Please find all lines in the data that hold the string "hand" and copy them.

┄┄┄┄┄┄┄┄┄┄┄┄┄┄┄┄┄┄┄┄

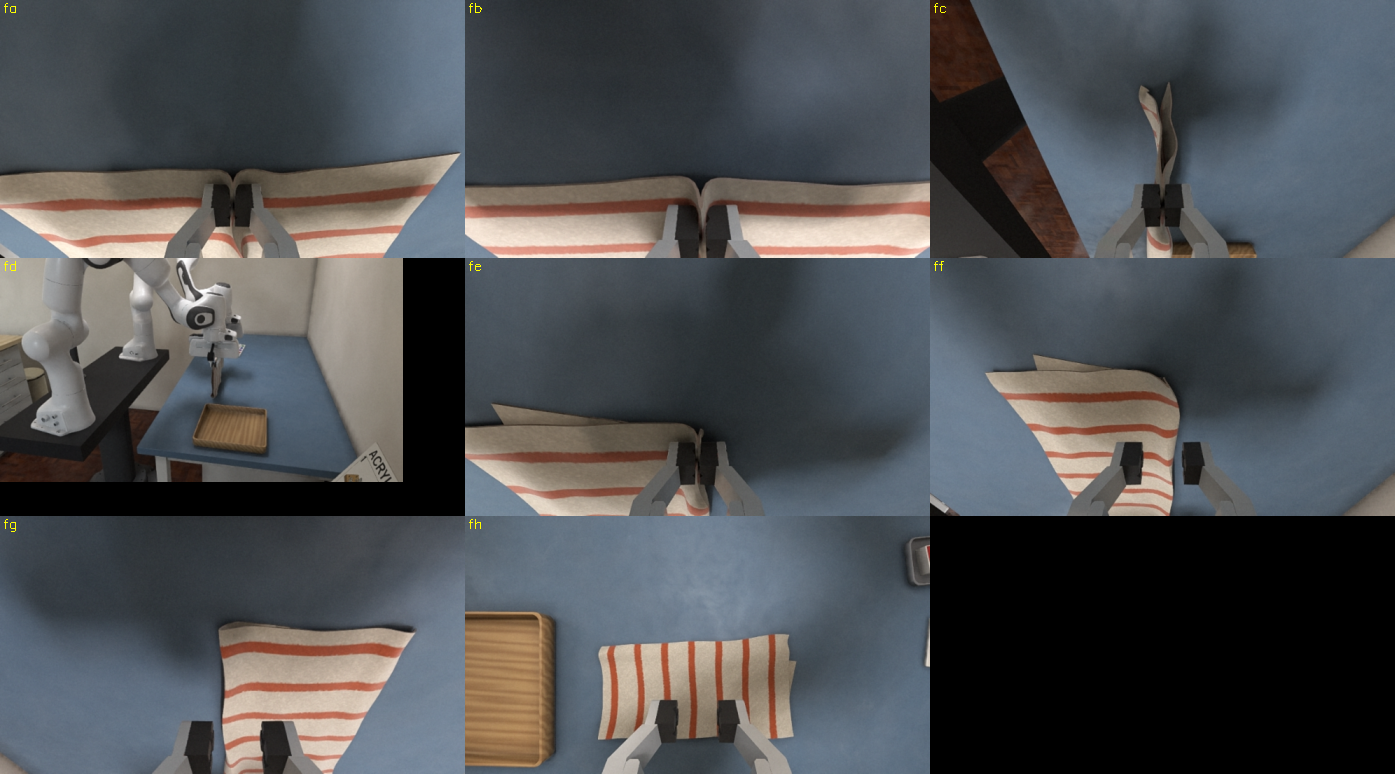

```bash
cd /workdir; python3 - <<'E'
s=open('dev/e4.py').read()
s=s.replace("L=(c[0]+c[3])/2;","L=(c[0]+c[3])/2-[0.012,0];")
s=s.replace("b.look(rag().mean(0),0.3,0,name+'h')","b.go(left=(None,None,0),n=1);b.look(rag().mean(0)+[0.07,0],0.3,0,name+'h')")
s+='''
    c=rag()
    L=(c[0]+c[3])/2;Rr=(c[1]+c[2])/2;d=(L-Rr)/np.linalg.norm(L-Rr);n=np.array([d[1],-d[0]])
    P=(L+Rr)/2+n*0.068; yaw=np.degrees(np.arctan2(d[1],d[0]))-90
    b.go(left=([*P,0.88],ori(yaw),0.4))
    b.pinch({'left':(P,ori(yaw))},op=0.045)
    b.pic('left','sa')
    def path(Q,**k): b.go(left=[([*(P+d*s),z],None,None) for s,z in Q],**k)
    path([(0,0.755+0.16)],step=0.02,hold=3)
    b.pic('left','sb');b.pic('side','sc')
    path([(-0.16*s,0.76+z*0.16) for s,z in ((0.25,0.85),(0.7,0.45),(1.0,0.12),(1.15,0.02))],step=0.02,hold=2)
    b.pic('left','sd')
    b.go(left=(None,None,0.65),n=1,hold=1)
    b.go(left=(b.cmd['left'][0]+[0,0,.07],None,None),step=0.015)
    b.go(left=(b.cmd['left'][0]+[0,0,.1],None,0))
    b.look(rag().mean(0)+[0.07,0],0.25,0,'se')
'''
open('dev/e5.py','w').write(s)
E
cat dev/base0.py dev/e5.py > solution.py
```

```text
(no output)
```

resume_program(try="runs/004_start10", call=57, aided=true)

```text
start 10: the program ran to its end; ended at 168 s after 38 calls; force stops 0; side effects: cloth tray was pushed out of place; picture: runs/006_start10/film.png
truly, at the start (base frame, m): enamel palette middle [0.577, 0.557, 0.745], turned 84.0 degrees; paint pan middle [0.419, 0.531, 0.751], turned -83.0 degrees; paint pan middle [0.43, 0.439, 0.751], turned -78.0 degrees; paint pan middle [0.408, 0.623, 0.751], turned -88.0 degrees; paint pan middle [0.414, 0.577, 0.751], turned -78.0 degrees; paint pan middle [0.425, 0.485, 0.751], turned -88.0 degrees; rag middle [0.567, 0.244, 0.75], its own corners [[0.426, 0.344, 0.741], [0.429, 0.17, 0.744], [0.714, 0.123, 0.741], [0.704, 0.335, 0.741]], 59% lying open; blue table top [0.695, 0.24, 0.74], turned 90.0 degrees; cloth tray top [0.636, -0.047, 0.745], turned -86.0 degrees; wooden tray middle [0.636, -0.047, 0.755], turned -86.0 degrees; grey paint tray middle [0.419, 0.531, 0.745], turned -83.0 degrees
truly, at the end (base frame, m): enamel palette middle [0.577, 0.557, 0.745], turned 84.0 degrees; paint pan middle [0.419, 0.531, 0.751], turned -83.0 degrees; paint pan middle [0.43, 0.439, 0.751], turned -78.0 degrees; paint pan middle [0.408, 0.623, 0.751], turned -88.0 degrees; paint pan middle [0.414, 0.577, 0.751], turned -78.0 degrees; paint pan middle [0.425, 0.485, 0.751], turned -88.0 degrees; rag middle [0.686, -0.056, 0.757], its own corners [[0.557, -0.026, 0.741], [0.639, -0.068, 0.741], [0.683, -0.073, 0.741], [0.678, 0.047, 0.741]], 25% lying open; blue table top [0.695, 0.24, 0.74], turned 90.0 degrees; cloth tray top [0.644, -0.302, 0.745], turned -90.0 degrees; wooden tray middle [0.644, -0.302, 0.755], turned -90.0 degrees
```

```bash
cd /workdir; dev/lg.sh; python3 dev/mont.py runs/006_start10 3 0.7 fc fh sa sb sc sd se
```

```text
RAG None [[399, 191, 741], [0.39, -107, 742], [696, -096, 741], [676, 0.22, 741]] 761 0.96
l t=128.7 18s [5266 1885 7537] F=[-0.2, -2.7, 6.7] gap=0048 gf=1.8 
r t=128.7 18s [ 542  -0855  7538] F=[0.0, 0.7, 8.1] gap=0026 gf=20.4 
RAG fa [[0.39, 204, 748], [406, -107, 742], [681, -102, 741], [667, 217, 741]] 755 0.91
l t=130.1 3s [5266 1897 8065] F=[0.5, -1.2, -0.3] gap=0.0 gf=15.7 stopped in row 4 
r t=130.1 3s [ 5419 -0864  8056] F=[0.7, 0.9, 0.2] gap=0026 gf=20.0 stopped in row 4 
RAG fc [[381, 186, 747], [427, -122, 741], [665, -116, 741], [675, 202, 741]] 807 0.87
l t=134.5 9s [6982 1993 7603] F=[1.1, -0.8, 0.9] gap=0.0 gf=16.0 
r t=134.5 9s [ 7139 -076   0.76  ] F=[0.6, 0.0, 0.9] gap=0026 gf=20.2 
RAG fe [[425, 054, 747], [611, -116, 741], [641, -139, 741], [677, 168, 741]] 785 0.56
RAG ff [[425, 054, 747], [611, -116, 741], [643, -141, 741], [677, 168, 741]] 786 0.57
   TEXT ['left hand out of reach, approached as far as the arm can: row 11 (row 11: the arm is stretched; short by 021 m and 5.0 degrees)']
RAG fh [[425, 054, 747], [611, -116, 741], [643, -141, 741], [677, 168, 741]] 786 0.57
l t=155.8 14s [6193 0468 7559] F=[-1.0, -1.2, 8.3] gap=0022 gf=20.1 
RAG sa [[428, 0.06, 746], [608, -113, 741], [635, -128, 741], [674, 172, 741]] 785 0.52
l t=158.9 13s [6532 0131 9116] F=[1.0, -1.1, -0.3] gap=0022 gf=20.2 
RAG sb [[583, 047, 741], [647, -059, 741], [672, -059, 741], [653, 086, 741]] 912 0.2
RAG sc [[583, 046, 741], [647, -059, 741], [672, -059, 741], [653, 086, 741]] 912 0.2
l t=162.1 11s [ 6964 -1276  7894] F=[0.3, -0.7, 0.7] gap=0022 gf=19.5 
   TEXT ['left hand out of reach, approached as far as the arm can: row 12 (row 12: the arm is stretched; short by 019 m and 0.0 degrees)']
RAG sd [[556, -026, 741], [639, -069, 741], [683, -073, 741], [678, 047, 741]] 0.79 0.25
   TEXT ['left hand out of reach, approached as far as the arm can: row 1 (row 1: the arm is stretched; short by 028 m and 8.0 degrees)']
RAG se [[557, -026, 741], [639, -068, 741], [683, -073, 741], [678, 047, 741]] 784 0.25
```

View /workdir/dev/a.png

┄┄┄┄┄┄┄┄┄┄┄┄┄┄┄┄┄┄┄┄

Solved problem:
   TEXT ['left hand out of reach, approached as far as the arm can: row 11 (row 11: the arm is stretched; short by 021 m and 5.0 degrees)']
   TEXT ['left hand out of reach, approached as far as the arm can: row 12 (row 12: the arm is stretched; short by 019 m and 0.0 degrees)']
   TEXT ['left hand out of reach, approached as far as the arm can: row 1 (row 1: the arm is stretched; short by 028 m and 8.0 degrees)']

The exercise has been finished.